The original AF3 publication reported a relatively low rate of chirality violations (4.4%) but did not specify how these errors were distributed across different ligand classes. Subsequent small-scale examinations of two specific glycans, the simple linear human milk oligosaccharide lacto-N-neotetraose (LNnT) and the complex biantennary N-glycan (G2), revealed stereochemical inconsistencies upon manual inspection. However, the extremely limited sample size prevented broader conclusions. Thus, despite growing interest in AF3 cofolding capabilities, a systematic, large-scale assessment of its stereochemical accuracy for glycan modeling has not yet been performed, leaving its reliability for carbohydrate-containing complexes largely unresolved.
A separate large-scale analysis with AF3 using datasets from PLINDER and PDBbind , employed the RDKit cheminformatics toolkit for chirality assessment. This study reported high chirality error rates for small-molecule ligands (30%–40%) but claimed that glycans, amino acids, and nucleic acids were rarely affected. However, glycans are particularly challenging since they contain far more chiral centers and linkage diversity than typical ligands, and protein-carbohydrate complexes account for only about 14 000 PDB entries (∼5.7%). The performance limitations with under-represented ligands are illustrated by recent modeling work focusing on d-peptides, a ligand class that also depends critically on correct stereochemistry, where a 51% chirality error rate in AF3 was reported. Additionally, the RDKit-based stereochemical assessment may itself introduce misclassifications.
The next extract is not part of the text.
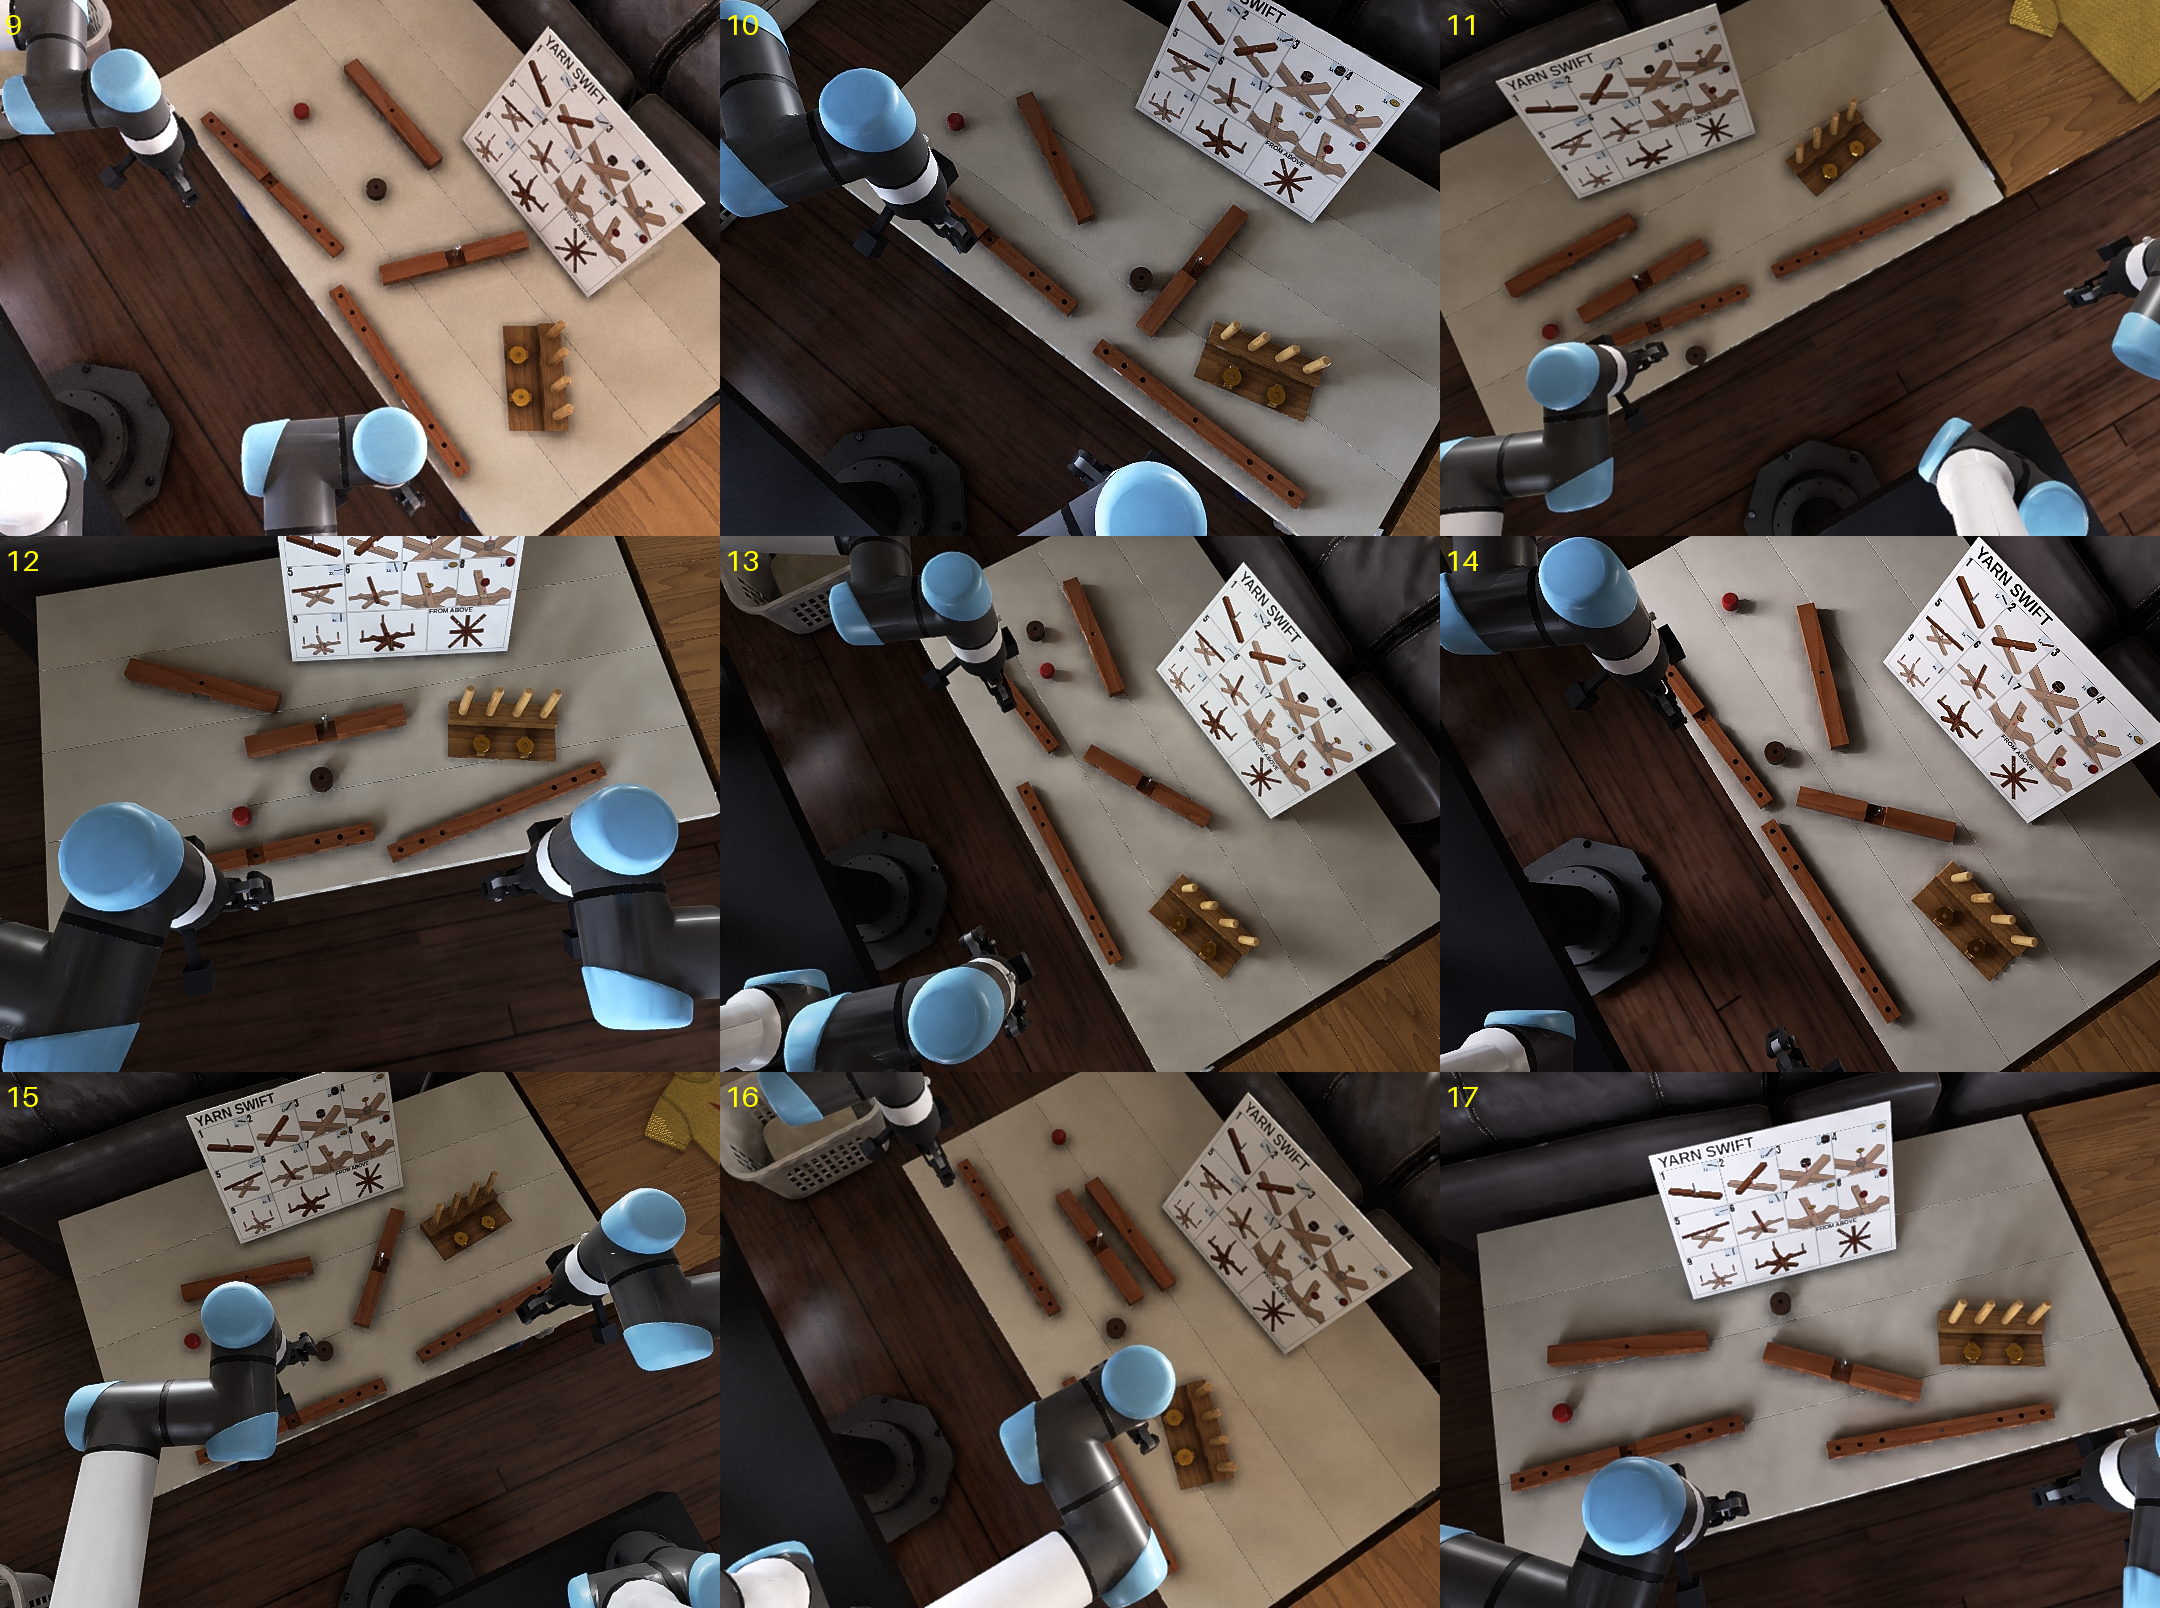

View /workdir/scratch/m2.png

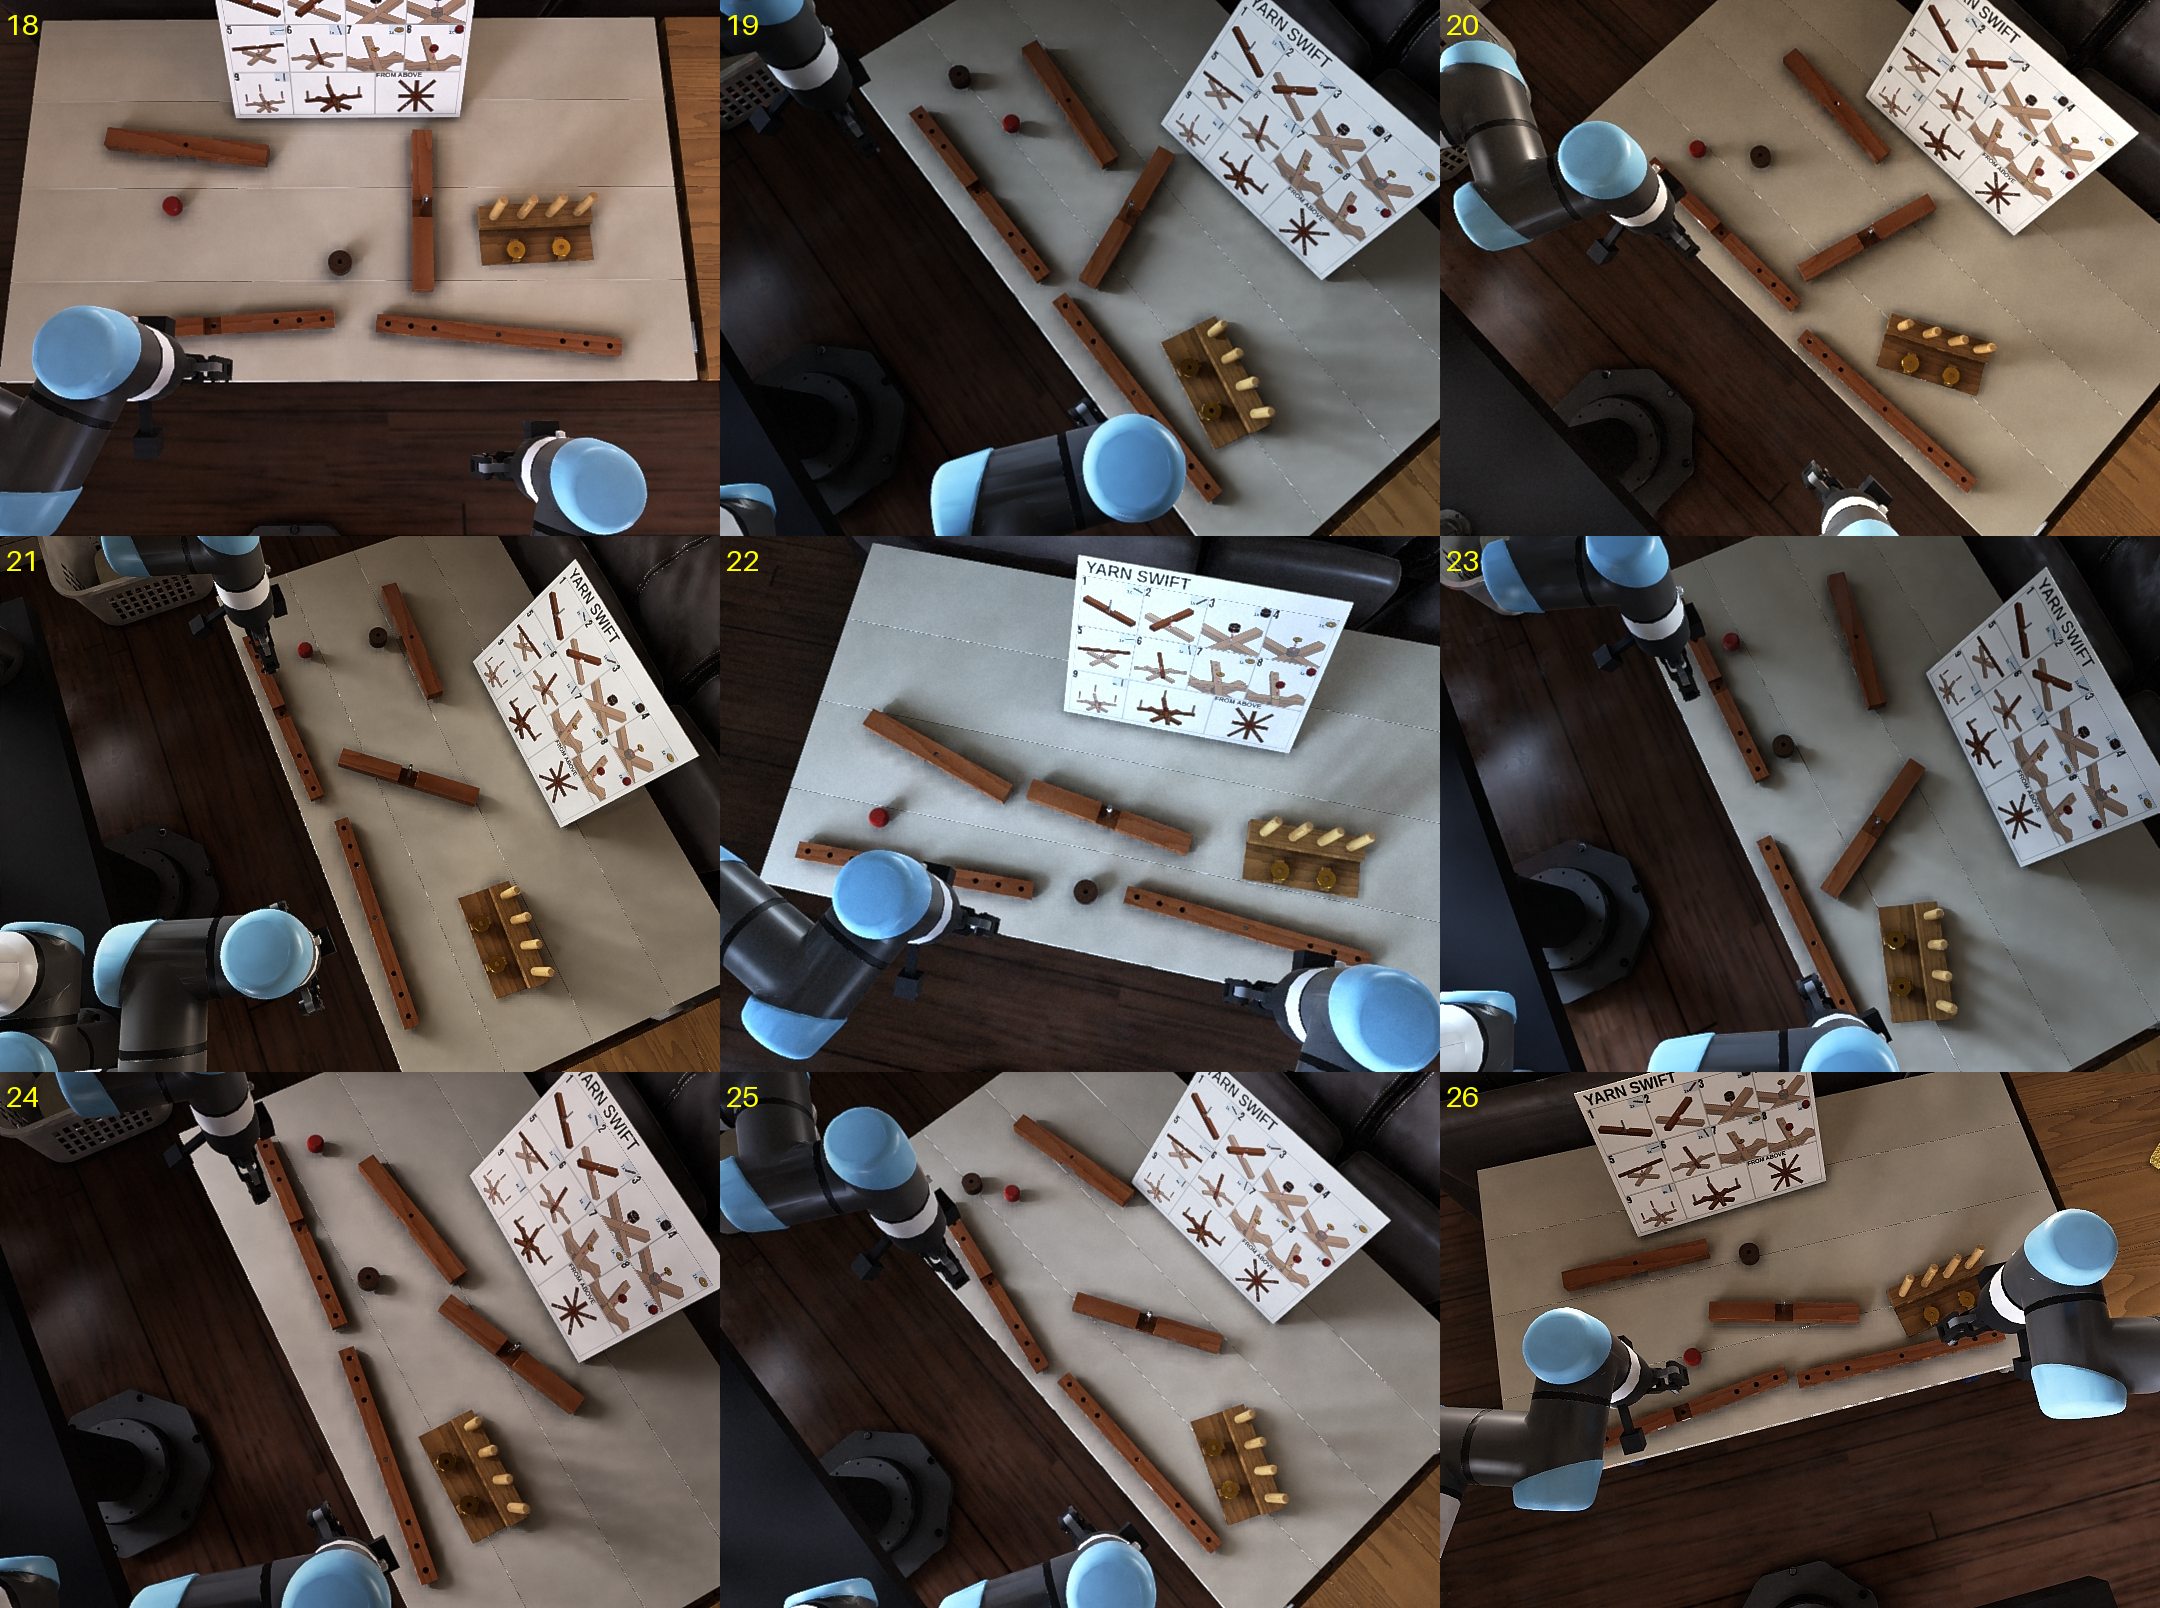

These considerations raise legitimate concerns about AF3’s ability to handle stereochemically dense molecules such as glycans. Consequently, a comprehensive and rigorous assessment of AF3’s stereochemical accuracy in glycan modeling is urgently needed to clarify its current limitations and guide future improvements. For comparison, we also test Boltz-1x, an open-source alternative to AF3, which has been reported to successfully reduce the incidence of stereochemical issues and other hallucinations by using inference-time steering. Finally, we also analyze published outputs, , finding errors and concluding that stereochemically correct glycan modeling remains an open challenge.
Results
AF3-Induced Glycan Stereochemistry Violations Extend Beyond Chirality, While Boltz-1x Resolves Stereochemical Errors but Introduces New Error Types
In this work we applied AF3 and Boltz-1 to make 900 models of 15 noncovalent protein-glycan complexes (Table S1), testing different SMILES inputs (from two to four depending on availability; see Figure , presented later in this work) cofolding types (i.e., cognate protein-glycan, complex with nonglycan-related protein or glycan alone), and four random seeds. Manual assignment of errors of various kinds (see below) in the AF3 results revealed a significantly higher rate and diversity of stereochemistry errors than previously acknowledged. Only 14.2% of models were stereochemically correct, whereas 85.8% exhibited at least one violation. Beyond incorrect stereocenter assignment, AF3 frequently introduced additional chemically implausible features, including artificial double bonds (15.2%), planar ring distortions (3.9%), aromatic-like ring formation (2.5%), and improper monosaccharide geometries (0.9%) (Figure A). These violations varied in severity, ranging from a single atom to multiatom distortions within an entire monosaccharide unit. In the most severe cases, structural violations propagated across multiple monosaccharides within an oligosaccharide, indicating substantial breakdown of carbohydrate stereochemistry in AF3 predictions (Figure B).
3.
A heatmap providing an overview of the stereochemistry errors identified in Figure . The error rates are organized according to the ligand used, the modeling tool applied, the input notation provided, the cofolding method employed, and the specific types of errors detected.
1.

(A) Pie charts illustrating the proportion of glycan models that passed or failed stereochemical inspection, along with the distribution of error types contributing to failure. The left chart represents error proportions for AF3, while the right chart shows those for Boltz-1x. (B) Visual representation of structural violations in AF3-generated models. Blue transparent circles indicate atomic positions where deviations from the corresponding X-ray crystallographic reference structures were detected.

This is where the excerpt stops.